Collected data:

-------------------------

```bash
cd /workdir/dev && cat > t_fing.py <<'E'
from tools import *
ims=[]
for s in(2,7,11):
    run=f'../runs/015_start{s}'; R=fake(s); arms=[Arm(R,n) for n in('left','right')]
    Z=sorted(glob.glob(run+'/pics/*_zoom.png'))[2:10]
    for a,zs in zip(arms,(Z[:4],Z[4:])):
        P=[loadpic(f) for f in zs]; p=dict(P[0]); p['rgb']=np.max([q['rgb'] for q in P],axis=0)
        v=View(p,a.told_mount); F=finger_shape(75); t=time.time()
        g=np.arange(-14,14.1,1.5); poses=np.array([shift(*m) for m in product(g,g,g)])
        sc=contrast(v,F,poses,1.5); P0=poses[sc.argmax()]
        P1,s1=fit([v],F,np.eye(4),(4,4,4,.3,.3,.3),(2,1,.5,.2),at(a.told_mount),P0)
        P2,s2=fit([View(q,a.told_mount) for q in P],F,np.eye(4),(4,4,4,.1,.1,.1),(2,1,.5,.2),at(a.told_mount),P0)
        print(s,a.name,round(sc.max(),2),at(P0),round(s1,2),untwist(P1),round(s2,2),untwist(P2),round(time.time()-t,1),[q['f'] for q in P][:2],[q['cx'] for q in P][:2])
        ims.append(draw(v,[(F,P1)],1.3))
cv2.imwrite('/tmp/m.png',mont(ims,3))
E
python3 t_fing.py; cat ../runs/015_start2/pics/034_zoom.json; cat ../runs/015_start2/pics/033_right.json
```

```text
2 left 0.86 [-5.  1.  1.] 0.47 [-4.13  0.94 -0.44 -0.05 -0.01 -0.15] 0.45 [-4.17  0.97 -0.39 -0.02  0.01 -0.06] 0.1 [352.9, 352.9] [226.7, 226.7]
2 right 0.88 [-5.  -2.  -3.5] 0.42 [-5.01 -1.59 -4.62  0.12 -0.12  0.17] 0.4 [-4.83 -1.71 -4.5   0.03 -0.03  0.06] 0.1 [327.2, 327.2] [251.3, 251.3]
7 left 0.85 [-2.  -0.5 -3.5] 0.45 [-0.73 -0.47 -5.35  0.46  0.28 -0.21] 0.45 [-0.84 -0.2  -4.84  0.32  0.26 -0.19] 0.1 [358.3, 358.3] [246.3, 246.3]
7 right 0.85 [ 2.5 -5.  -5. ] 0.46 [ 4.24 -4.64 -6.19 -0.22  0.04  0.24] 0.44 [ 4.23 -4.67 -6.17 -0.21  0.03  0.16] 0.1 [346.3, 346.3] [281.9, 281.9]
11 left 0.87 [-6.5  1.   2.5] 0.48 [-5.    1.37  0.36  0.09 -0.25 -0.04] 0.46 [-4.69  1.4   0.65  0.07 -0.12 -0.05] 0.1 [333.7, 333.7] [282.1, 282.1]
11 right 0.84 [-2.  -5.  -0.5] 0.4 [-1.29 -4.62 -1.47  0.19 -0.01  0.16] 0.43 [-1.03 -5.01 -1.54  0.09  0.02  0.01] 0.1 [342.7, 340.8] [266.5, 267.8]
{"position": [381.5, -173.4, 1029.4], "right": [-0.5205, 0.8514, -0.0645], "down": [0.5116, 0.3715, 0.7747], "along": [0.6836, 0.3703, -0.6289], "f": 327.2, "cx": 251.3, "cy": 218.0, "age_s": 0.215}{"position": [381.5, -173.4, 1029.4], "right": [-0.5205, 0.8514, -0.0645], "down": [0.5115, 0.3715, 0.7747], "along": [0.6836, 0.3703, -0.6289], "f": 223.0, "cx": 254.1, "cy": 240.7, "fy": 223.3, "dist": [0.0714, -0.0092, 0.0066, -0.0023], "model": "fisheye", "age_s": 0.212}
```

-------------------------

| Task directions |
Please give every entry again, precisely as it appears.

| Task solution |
```bash
cd /workdir/dev && cat > t_fing.py <<'E'
from tools import *
ims=[]
for s in(2,7,11):
    run=f'../runs/015_start{s}'; R=fake(s); arms=[Arm(R,n) for n in('left','right')]
    Z=sorted(glob.glob(run+'/pics/*_zoom.png'))[2:10]
    for a,zs in zip(arms,(Z[:4],Z[4:])):
        P=[loadpic(f) for f in zs]; p=dict(P[0]); p['rgb']=np.max([q['rgb'] for q in P],axis=0)
        v=View(p,a.told_mount); F=finger_shape(75); t=time.time()
        g=np.arange(-14,14.1,1.5); poses=np.array([shift(*m) for m in product(g,g,g)])
        sc=contrast(v,F,poses,1.5); P0=poses[sc.argmax()]
        P1,s1=fit([v],F,np.eye(4),(4,4,4,.3,.3,.3),(2,1,.5,.2),at(a.told_mount),P0)
        P2,s2=fit([View(q,a.told_mount) for q in P],F,np.eye(4),(4,4,4,.1,.1,.1),(2,1,.5,.2),at(a.told_mount),P0)
        print(s,a.name,round(sc.max(),2),at(P0),round(s1,2),untwist(P1),round(s2,2),untwist(P2),round(time.time()-t,1),[q['f'] for q in P][:2],[q['cx'] for q in P][:2])
        ims.append(draw(v,[(F,P1)],1.3))
cv2.imwrite('/tmp/m.png',mont(ims,3))
E
python3 t_fing.py; cat ../runs/015_start2/pics/034_zoom.json; cat ../runs/015_start2/pics/033_right.json
```

```text
2 left 0.86 [-5.  1.  1.] 0.47 [-4.13  0.94 -0.44 -0.05 -0.01 -0.15] 0.45 [-4.17  0.97 -0.39 -0.02  0.01 -0.06] 0.1 [352.9, 352.9] [226.7, 226.7]
2 right 0.88 [-5.  -2.  -3.5] 0.42 [-5.01 -1.59 -4.62  0.12 -0.12  0.17] 0.4 [-4.83 -1.71 -4.5   0.03 -0.03  0.06] 0.1 [327.2, 327.2] [251.3, 251.3]
7 left 0.85 [-2.  -0.5 -3.5] 0.45 [-0.73 -0.47 -5.35  0.46  0.28 -0.21] 0.45 [-0.84 -0.2  -4.84  0.32  0.26 -0.19] 0.1 [358.3, 358.3] [246.3, 246.3]
7 right 0.85 [ 2.5 -5.  -5. ] 0.46 [ 4.24 -4.64 -6.19 -0.22  0.04  0.24] 0.44 [ 4.23 -4.67 -6.17 -0.21  0.03  0.16] 0.1 [346.3, 346.3] [281.9, 281.9]
11 left 0.87 [-6.5  1.   2.5] 0.48 [-5.    1.37  0.36  0.09 -0.25 -0.04] 0.46 [-4.69  1.4   0.65  0.07 -0.12 -0.05] 0.1 [333.7, 333.7] [282.1, 282.1]
11 right 0.84 [-2.  -5.  -0.5] 0.4 [-1.29 -4.62 -1.47  0.19 -0.01  0.16] 0.43 [-1.03 -5.01 -1.54  0.09  0.02  0.01] 0.1 [342.7, 340.8] [266.5, 267.8]
{"position": [381.5, -173.4, 1029.4], "right": [-0.5205, 0.8514, -0.0645], "down": [0.5116, 0.3715, 0.7747], "along": [0.6836, 0.3703, -0.6289], "f": 327.2, "cx": 251.3, "cy": 218.0, "age_s": 0.215}{"position": [381.5, -173.4, 1029.4], "right": [-0.5205, 0.8514, -0.0645], "down": [0.5115, 0.3715, 0.7747], "along": [0.6836, 0.3703, -0.6289], "f": 223.0, "cx": 254.1, "cy": 240.7, "fy": 223.3, "dist": [0.0714, -0.0092, 0.0066, -0.0023], "model": "fisheye", "age_s": 0.212}
```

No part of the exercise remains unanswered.